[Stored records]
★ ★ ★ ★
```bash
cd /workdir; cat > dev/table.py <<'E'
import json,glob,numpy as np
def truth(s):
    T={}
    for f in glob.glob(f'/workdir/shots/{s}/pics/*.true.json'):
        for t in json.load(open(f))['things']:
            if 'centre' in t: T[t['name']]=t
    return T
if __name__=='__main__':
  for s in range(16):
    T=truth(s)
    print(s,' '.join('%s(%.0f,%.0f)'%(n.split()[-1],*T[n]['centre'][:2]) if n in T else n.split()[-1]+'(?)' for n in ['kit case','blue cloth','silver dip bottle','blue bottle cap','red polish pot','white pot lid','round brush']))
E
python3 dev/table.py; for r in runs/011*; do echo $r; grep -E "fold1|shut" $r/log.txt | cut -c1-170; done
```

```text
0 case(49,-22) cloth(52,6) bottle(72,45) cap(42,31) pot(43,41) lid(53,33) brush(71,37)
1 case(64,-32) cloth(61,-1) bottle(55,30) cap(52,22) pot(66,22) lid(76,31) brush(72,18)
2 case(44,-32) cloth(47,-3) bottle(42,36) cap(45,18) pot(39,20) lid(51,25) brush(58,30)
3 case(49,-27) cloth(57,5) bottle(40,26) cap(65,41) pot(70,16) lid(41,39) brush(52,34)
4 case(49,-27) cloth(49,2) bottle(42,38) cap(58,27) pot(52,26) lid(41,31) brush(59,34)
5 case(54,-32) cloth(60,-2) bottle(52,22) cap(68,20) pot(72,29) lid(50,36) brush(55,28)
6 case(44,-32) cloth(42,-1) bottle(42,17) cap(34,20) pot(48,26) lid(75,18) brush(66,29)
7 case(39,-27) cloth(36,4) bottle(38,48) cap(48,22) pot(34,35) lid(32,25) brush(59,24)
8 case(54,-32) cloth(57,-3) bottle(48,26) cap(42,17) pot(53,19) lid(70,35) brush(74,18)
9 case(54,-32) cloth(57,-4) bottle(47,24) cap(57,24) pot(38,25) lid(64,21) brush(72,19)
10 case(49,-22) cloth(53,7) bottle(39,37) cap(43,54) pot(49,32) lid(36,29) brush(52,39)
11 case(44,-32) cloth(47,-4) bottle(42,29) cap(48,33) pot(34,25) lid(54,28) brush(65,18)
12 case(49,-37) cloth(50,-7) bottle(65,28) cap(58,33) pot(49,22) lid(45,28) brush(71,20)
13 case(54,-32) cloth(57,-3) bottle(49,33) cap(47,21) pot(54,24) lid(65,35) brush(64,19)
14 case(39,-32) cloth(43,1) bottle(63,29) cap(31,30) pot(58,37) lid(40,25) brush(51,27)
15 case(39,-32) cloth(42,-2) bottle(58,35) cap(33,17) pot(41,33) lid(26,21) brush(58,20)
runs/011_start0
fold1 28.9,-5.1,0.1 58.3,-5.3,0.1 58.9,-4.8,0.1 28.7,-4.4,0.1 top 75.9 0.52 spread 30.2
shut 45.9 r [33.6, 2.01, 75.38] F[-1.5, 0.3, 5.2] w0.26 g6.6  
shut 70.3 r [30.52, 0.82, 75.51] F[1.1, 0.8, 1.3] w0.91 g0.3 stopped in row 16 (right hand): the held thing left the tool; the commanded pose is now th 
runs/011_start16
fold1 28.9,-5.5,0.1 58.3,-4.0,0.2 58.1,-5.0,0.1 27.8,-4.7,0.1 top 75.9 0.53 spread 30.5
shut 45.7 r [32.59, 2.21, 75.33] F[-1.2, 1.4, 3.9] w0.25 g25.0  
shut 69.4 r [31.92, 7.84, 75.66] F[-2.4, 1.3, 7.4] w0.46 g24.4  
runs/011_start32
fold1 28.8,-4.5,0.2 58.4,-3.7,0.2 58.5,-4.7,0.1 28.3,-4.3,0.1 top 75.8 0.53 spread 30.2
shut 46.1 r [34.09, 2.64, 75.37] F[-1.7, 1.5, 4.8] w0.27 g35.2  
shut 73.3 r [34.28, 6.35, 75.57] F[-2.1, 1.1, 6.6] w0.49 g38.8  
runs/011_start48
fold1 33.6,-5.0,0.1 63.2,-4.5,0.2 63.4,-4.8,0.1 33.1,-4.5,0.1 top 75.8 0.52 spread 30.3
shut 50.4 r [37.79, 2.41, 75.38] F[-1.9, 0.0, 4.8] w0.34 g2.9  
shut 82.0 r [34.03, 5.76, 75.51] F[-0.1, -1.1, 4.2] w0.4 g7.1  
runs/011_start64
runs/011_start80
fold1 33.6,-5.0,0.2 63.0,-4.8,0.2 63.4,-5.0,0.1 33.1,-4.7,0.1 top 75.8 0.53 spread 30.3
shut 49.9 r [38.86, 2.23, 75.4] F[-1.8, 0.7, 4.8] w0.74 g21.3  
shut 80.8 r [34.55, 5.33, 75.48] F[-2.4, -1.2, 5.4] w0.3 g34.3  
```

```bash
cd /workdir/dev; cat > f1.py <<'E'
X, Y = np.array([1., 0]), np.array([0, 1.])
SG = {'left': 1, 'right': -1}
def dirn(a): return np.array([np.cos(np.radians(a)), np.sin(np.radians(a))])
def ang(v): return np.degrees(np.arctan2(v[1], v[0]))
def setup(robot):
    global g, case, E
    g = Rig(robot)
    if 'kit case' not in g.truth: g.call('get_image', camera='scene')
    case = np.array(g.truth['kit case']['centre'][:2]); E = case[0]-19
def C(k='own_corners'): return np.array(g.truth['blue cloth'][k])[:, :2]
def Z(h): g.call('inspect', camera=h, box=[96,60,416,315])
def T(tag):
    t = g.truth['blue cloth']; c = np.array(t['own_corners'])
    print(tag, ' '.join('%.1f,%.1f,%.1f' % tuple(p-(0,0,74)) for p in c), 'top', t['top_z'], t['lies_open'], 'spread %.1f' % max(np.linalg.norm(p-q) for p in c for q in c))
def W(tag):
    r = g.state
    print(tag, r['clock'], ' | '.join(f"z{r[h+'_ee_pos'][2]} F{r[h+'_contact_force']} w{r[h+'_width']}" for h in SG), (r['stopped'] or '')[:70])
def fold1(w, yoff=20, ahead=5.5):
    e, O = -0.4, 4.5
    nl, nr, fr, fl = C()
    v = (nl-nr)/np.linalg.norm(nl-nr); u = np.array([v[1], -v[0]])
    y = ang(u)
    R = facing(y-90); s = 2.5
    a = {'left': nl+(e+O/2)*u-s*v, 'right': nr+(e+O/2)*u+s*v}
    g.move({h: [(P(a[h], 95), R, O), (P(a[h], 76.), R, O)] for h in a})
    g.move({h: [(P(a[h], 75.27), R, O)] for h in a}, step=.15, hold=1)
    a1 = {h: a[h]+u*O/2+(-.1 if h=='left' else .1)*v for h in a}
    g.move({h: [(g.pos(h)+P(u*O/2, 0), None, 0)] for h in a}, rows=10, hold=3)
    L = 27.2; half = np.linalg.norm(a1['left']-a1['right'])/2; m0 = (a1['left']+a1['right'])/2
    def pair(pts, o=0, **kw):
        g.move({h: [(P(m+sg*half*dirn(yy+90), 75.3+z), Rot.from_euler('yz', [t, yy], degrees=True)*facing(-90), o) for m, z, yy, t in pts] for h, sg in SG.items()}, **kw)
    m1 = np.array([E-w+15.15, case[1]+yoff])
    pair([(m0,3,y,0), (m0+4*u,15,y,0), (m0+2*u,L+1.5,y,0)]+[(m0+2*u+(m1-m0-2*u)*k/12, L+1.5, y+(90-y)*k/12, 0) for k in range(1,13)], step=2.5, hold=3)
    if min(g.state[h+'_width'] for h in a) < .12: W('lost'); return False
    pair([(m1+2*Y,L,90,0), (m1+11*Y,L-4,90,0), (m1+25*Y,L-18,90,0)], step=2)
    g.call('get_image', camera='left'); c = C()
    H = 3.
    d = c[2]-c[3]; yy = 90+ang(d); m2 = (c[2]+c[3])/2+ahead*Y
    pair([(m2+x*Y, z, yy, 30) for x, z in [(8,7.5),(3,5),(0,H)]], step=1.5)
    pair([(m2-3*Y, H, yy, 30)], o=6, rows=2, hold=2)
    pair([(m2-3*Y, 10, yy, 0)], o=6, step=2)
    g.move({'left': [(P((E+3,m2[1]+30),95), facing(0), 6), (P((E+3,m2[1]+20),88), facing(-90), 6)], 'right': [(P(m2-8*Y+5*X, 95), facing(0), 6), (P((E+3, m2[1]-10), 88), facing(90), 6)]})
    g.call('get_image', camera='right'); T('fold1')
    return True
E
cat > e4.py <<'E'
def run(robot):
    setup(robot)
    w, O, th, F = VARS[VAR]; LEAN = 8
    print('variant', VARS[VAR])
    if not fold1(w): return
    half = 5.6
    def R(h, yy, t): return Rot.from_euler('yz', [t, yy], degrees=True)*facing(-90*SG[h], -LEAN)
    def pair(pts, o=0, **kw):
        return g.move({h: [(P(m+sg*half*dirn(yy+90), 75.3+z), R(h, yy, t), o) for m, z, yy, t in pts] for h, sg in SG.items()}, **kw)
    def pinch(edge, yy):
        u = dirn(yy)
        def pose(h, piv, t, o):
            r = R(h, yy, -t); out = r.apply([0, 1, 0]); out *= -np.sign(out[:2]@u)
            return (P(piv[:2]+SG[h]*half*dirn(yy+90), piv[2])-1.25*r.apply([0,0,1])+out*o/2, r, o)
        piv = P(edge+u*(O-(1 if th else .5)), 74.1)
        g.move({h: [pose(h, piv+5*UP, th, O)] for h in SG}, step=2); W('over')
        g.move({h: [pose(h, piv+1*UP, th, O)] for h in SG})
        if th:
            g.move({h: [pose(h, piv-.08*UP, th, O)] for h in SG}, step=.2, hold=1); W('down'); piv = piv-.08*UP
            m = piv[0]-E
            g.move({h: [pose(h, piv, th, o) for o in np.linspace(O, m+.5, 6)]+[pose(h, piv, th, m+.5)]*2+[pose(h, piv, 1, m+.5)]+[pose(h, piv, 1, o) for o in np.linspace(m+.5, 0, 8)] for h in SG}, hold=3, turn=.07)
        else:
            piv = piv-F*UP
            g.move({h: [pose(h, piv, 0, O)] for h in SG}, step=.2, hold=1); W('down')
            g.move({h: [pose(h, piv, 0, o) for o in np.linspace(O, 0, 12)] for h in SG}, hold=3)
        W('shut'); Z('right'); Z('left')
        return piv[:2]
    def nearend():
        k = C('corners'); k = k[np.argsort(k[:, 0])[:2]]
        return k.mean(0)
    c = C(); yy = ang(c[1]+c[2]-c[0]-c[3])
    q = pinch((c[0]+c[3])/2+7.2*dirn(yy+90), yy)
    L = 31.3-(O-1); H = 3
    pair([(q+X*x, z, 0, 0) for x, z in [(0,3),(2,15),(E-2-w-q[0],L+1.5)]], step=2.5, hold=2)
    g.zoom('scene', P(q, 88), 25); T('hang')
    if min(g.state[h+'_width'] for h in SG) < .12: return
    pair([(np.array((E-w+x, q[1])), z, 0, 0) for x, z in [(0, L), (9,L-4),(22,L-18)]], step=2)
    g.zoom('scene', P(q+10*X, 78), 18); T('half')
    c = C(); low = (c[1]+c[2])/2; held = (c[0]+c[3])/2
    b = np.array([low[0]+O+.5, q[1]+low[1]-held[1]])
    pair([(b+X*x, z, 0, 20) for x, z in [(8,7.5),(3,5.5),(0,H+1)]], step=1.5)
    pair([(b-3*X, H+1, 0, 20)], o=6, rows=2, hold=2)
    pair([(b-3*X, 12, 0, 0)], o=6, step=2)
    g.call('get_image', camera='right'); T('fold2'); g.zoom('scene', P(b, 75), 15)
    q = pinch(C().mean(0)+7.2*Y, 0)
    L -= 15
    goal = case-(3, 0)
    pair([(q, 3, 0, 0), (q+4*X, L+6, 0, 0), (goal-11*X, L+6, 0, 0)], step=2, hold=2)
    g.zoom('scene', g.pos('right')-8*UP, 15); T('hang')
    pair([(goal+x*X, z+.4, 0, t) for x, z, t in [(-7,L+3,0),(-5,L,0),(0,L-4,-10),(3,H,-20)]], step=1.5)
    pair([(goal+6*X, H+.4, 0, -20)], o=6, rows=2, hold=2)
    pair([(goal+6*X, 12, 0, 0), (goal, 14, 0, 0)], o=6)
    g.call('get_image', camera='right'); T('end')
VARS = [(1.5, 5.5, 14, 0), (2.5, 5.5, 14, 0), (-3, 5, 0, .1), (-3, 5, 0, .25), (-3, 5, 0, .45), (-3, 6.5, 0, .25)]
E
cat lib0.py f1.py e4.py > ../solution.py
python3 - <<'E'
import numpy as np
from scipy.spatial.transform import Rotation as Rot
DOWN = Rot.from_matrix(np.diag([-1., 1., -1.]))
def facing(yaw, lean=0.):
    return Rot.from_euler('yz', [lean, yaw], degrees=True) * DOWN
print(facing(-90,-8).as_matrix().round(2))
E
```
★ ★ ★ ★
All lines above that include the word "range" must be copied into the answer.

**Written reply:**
  for s in range(16):
    pair([(m0,3,y,0), (m0+4*u,15,y,0), (m0+2*u,L+1.5,y,0)]+[(m0+2*u+(m1-m0-2*u)*k/12, L+1.5, y+(90-y)*k/12, 0) for k in range(1,13)], step=2.5, hold=3)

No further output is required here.